马德丽闭上眼睛,身体前倾,头微微向上抬起,倾听着解说词。遇到惊险刺激的情节,她不由紧张地抓住座椅扶手。在她的身旁,同伴唐发米、王惠容同样“看”得入神。

马德丽是四川省西昌市德昌县一家盲人按摩店的老板,原先眼睛高度近视,但仍然喜欢趴在电视机前看连续剧。全盲之后的四五年,她就很少出门,更不要说看电影了。

“光明影院”志愿者与观众在一起。  肖泓供图

听到四川省盲协要放映无障碍电影的消息时,她喜出望外,当下决定:按摩店停业一天,去“看”电影!

那一晚,马德丽激动得难以入眠。第二天,她穿着精心挑选的衣服,和同伴们早早出了门,提前一个小时到达了电影院。

让马德丽热切期待的这场电影,从制作到放映,全部由中国传媒大学“光明影院”公益项目团队的志愿者完成。创立近5年,“光明影院”先后有500多名师生志愿者加入,制作完成500多部无障碍电影和46集无障碍电视剧《老酒馆》,涉及动画、现实、科幻、历史等类型题材。截至目前,“光明影院”在31个省区市进行公益放映和推广,将无障碍影视产品送到2244所特殊教育学校。

“去铺一条通往心灵的‘文化盲道”

在中国传媒大学的南门外,一条东西走向的盲道静静地铺设在人行道上,悄无声息地为视障人士的生活带去便利。

“在物质生活层面,我们已经建起一条又一条盲道,但在精神生活层面,又该如何去铺一条通往心灵的‘文化盲道?”无数次在盲道旁走过,“光明影院”发起团队的老师们不禁陷入沉思。

据统计,目前全国共有1700多万视障人士,相当于每80多人中就有1位。研究表明,普通人获取的信息,80%以上来源于视觉。电影被称为“光影盛宴”,失去视觉就意味着,《英雄》里极目金黄的大漠胡杨,《战狼》里激烈交锋的殊死搏斗,《流浪地球》里突破天际的未来想象……一切源于光影的情节、美感和想象力,统统归于混沌。看不见,聽不懂,这是视障群体面对电影时的无奈。

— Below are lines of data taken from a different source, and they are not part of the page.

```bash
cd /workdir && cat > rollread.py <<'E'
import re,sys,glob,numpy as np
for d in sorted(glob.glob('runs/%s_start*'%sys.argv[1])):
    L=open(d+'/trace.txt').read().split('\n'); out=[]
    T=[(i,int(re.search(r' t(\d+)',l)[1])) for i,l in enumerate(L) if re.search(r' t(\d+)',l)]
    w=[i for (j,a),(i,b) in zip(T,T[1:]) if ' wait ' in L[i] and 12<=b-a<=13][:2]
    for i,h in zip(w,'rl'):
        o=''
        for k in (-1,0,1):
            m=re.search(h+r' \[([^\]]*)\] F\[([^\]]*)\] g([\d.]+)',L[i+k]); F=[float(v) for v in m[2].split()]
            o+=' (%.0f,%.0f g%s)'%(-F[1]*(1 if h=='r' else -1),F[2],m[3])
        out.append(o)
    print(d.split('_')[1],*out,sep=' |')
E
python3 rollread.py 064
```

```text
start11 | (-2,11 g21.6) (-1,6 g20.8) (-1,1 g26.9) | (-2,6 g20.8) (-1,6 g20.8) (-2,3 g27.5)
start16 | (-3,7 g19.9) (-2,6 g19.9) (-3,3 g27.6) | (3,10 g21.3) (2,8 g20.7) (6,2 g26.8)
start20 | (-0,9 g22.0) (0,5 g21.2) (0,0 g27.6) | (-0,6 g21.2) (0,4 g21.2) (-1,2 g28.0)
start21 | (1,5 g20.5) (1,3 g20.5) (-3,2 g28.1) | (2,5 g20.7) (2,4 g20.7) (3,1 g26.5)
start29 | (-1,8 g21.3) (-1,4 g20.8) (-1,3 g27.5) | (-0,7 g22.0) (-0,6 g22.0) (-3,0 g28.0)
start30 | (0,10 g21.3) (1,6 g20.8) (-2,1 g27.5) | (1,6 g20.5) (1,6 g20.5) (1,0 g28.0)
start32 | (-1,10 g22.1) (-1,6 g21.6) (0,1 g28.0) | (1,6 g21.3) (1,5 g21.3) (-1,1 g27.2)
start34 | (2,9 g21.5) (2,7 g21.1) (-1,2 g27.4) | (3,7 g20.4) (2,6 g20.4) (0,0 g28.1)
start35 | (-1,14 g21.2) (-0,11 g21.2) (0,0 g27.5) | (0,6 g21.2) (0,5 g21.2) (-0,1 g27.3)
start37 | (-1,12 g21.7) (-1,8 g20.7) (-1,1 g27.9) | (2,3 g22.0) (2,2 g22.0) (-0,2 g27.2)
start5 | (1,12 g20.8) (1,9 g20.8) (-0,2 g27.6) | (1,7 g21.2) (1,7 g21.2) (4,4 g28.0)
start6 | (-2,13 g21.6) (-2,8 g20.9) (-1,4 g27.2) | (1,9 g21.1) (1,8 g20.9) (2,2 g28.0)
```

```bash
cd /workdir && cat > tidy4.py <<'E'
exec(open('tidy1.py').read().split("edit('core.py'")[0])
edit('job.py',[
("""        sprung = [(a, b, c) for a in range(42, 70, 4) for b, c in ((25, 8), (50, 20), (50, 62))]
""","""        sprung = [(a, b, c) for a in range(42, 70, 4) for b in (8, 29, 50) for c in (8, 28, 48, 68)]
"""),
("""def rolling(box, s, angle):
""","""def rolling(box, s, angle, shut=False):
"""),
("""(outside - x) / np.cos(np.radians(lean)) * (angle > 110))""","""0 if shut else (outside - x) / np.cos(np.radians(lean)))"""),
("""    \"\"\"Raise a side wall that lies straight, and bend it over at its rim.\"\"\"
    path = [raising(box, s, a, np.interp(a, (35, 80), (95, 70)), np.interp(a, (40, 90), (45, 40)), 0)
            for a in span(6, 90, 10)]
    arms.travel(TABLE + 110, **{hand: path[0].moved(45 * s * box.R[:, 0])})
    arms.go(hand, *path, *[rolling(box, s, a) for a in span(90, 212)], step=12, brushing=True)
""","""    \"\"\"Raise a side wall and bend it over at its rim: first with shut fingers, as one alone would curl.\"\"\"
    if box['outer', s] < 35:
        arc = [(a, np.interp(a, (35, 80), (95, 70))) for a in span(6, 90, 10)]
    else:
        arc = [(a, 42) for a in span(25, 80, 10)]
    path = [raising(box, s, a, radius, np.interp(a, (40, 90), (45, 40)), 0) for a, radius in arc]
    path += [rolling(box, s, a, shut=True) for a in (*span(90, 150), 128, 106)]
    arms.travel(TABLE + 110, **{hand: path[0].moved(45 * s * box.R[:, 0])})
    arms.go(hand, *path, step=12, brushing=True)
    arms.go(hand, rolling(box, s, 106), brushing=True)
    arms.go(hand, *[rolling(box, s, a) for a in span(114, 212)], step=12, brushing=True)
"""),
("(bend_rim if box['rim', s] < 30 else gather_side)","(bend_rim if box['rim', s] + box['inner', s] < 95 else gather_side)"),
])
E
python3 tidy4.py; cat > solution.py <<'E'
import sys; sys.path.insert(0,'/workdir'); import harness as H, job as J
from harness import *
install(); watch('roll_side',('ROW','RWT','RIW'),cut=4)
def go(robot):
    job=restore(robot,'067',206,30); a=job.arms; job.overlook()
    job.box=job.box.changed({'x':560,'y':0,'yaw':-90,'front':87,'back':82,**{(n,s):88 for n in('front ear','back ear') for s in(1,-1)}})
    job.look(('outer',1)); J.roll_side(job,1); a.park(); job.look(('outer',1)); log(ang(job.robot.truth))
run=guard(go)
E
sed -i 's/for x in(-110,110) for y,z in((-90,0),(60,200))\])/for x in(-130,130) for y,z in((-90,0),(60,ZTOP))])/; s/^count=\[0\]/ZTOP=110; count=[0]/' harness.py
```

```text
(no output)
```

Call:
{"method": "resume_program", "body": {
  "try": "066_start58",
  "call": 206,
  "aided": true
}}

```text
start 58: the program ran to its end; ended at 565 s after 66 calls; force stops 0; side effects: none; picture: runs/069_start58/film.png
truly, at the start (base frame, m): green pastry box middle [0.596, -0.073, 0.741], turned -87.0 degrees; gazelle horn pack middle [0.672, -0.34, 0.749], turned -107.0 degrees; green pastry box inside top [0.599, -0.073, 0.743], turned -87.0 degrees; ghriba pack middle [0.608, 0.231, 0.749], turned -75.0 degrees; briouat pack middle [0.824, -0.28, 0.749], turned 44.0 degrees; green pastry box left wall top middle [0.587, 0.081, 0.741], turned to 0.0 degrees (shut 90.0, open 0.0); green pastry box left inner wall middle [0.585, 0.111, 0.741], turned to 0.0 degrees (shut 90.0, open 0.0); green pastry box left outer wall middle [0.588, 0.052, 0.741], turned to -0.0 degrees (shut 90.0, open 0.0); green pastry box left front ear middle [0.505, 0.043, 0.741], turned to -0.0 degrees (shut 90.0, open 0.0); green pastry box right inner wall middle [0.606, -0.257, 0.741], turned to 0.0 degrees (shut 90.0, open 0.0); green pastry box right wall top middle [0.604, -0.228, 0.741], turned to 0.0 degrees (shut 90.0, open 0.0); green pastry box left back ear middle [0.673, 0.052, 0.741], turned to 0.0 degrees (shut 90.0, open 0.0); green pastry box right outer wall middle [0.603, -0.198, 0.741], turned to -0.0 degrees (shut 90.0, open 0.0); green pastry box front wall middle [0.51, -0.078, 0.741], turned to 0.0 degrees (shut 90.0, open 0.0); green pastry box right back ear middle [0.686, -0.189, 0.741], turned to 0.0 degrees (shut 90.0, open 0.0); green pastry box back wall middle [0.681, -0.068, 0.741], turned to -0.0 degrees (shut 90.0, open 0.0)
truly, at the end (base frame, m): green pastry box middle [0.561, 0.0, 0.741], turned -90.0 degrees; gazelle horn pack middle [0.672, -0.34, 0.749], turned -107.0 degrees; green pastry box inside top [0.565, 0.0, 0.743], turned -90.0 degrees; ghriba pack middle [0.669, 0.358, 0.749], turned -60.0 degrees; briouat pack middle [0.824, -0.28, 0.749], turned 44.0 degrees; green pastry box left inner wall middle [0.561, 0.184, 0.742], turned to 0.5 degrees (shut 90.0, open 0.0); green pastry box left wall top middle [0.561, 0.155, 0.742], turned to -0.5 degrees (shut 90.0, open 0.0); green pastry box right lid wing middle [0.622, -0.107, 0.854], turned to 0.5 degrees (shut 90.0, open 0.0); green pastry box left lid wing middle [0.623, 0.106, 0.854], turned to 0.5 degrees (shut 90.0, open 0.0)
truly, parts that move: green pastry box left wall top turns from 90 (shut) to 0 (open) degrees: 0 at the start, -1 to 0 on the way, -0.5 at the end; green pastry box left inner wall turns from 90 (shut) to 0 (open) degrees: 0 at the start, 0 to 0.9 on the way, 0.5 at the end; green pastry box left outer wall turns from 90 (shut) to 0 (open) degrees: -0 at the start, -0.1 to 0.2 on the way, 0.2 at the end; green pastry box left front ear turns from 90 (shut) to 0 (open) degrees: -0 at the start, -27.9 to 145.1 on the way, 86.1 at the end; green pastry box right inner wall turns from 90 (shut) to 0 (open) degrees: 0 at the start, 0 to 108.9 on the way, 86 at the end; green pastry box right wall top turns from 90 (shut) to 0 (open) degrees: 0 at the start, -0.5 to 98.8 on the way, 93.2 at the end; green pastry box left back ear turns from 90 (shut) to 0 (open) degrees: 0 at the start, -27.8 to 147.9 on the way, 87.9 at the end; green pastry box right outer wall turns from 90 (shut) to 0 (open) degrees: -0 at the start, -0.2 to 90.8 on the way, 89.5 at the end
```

怎样制作一种既能反复“观看”、广泛传播,又能让视障人士“看”得明白,甚至吸引他们走进电影院的无障碍电影?在中国传媒大学电视学院的会议室里,项目团队展开了激烈讨论。中国传媒大学新闻传播学部副研究员赵希婧回忆道,一开始,团队决定用“录音剪辑”的方式去制作无障碍电影,把原本一到两小时的电影用半小时左右的时间讲述出来。

经过深入讨论后,老师们决定放弃录音剪辑这种形式。“如果说普通观众可以到电影院体验两小时时长的电影,感受故事的起伏与悬念,那么视障朋友也应该以平等的方式观看电影,而不是聆听浓缩的音频讲解。”赵希婧表示。

最终,“光明影院”确定了无障碍电影的基本形式——在电影对白和音响的间隙,插入对于电影画面的讲述,描绘画面的内容及其背后的情感与意义。“‘光明影院的寓意就是帮助视障人士寻找光明、给他们希望。”中国传媒大学无障碍信息传播研究院副院长付海钲说。

2018年5月20日,第28个全国助残日,一场特殊的电影试映会在北京市东城区广外南里社区文化站举行,50多位视障人士欣赏了无障碍电影《战狼2》,标志着“光明影院”项目正式启动。“以前从来没想过能‘看电影,今天真切感受到了电影的生动情节与鲜活的人物形象。”视障人士王家骥大喜过望。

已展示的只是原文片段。